Ainsi, il est important d’aborder le thème du gaspillage alimentaire, qui se produit tout au long de la chaîne de création de valeur et d’alimentation. En Suisse, environ un tiers des denrées alimentaires produites sont perdues ou gaspillées quelque part entre le champ et l’assiette. Tous les acteurs, de la production à la consommation en passant par l’industrie, le commerce de détail et la restauration, doivent contribuer à limiter le gaspillage de nos précieuses ressources alimentairesS22.
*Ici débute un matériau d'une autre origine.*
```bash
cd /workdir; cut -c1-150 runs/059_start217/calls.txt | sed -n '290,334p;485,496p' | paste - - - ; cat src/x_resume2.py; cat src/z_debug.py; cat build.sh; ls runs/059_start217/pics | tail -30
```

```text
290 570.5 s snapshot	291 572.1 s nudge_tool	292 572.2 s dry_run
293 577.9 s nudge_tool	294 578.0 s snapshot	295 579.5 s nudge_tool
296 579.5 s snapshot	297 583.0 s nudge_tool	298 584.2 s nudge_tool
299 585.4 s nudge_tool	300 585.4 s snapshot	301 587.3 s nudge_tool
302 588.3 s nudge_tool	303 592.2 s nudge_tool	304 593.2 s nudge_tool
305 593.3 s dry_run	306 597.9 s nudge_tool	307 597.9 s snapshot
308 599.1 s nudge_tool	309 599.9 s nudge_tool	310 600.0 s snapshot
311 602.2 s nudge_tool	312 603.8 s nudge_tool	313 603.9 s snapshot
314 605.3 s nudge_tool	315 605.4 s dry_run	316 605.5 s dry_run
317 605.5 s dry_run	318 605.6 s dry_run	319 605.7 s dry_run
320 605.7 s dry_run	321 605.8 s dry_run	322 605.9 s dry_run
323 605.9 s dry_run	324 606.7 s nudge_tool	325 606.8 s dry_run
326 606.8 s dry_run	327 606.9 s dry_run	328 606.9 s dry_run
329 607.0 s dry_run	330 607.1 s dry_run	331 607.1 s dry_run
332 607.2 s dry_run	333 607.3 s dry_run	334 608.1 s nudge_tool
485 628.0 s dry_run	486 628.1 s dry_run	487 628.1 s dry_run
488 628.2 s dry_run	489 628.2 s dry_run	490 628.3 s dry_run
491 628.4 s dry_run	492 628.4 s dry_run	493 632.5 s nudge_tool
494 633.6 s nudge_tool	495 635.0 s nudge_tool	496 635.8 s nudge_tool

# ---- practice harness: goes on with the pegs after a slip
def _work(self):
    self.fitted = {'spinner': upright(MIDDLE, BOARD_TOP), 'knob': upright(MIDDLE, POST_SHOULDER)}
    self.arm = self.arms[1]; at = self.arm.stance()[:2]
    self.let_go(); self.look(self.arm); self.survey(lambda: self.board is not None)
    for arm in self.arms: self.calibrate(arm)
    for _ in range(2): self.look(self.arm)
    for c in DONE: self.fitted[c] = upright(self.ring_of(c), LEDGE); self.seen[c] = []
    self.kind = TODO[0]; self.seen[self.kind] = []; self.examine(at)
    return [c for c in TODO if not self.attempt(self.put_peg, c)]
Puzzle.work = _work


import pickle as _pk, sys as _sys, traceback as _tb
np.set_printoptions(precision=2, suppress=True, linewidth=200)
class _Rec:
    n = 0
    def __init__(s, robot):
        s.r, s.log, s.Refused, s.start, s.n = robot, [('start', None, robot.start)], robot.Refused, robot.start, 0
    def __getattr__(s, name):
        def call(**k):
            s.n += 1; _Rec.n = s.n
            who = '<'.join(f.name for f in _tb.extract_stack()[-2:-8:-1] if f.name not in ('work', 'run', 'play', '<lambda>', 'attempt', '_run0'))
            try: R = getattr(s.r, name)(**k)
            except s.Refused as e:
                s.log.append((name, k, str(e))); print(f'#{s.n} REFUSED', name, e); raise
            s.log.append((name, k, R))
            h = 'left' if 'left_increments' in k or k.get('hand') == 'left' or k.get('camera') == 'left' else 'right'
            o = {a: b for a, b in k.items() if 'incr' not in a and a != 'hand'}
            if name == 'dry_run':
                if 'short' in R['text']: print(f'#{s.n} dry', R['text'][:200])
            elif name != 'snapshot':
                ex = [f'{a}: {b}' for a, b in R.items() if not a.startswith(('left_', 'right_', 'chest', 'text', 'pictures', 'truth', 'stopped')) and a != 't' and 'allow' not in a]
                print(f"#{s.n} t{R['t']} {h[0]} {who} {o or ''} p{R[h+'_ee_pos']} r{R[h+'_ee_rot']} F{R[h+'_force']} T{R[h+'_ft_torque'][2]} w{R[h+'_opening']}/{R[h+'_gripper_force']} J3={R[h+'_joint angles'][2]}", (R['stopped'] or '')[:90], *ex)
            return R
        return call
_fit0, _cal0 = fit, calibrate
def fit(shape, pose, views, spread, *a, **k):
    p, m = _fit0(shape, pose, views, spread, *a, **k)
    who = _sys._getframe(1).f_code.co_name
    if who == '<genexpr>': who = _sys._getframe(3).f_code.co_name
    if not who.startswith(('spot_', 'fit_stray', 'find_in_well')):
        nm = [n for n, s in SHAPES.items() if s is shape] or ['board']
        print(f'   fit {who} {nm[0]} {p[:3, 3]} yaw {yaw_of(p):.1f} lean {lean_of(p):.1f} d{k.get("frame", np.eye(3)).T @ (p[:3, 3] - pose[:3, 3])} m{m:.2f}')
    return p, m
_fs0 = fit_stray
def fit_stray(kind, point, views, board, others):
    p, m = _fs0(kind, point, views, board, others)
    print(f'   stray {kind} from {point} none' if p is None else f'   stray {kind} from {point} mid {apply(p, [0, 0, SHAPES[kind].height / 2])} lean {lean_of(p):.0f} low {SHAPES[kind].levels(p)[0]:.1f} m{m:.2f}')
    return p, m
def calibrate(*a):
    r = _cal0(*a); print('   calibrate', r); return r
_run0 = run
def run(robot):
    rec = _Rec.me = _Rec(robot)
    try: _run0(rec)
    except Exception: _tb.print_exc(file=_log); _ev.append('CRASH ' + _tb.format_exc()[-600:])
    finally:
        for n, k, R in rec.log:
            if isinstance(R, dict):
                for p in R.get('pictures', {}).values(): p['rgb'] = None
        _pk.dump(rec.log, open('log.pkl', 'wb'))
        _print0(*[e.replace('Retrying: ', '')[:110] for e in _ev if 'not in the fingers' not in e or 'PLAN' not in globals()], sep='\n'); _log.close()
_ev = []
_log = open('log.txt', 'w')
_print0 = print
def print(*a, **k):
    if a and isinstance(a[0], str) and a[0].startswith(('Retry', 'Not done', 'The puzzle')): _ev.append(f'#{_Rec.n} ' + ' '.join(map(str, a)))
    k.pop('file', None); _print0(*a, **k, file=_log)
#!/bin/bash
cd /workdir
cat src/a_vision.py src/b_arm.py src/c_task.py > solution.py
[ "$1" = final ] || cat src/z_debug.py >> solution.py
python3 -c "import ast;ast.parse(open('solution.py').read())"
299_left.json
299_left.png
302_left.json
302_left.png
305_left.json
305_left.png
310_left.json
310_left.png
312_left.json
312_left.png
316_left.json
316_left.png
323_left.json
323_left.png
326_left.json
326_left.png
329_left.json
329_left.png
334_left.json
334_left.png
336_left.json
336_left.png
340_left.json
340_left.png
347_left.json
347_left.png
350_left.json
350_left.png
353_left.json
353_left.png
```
Émissions et importations : la perspective globale de la consommation

Au niveau mondial, la production de denrées alimentaires contribue à hauteur d’environ 25 % aux émissions de GESS09. Les principales causes sont la déforestation pour obtenir des terres cultivables ainsi que les émissions liées à l’élevage. Par ailleurs, la culture du riz rejette 10 % des GES totaux émis par production agricole, principalement sous forme de méthaneS10. En Suisse, la situation est un peu différente : la culture du riz est quasiment inexistante, tout comme la déforestation pour la production alimentaire. C’est pourquoi, chez nous, la plus grande part des émissions de GES de l’agriculture provient de l’élevage.

Même si l’inventaire des GES en Suisse ne prend en compte que les émissions indigènes, il vaut la peine d’examiner de près la consommation alimentaire, c’est-à-dire la part de la production indigène et les importations qui couvrent la différence. La figure montre que la production indigène a légèrement augmenté depuis 1990, mais que la consommation alimentaire et, par conséquent, les importations, ont augmenté davantage. Dans l’ensemble, il est réjouissant de constater que les émissions diminuent pour la même quantité produite en Suisse (en TJ). Néanmoins, dans le contexte de l’augmentation des importations, les émissions sont tout simplement déplacées à l’étranger.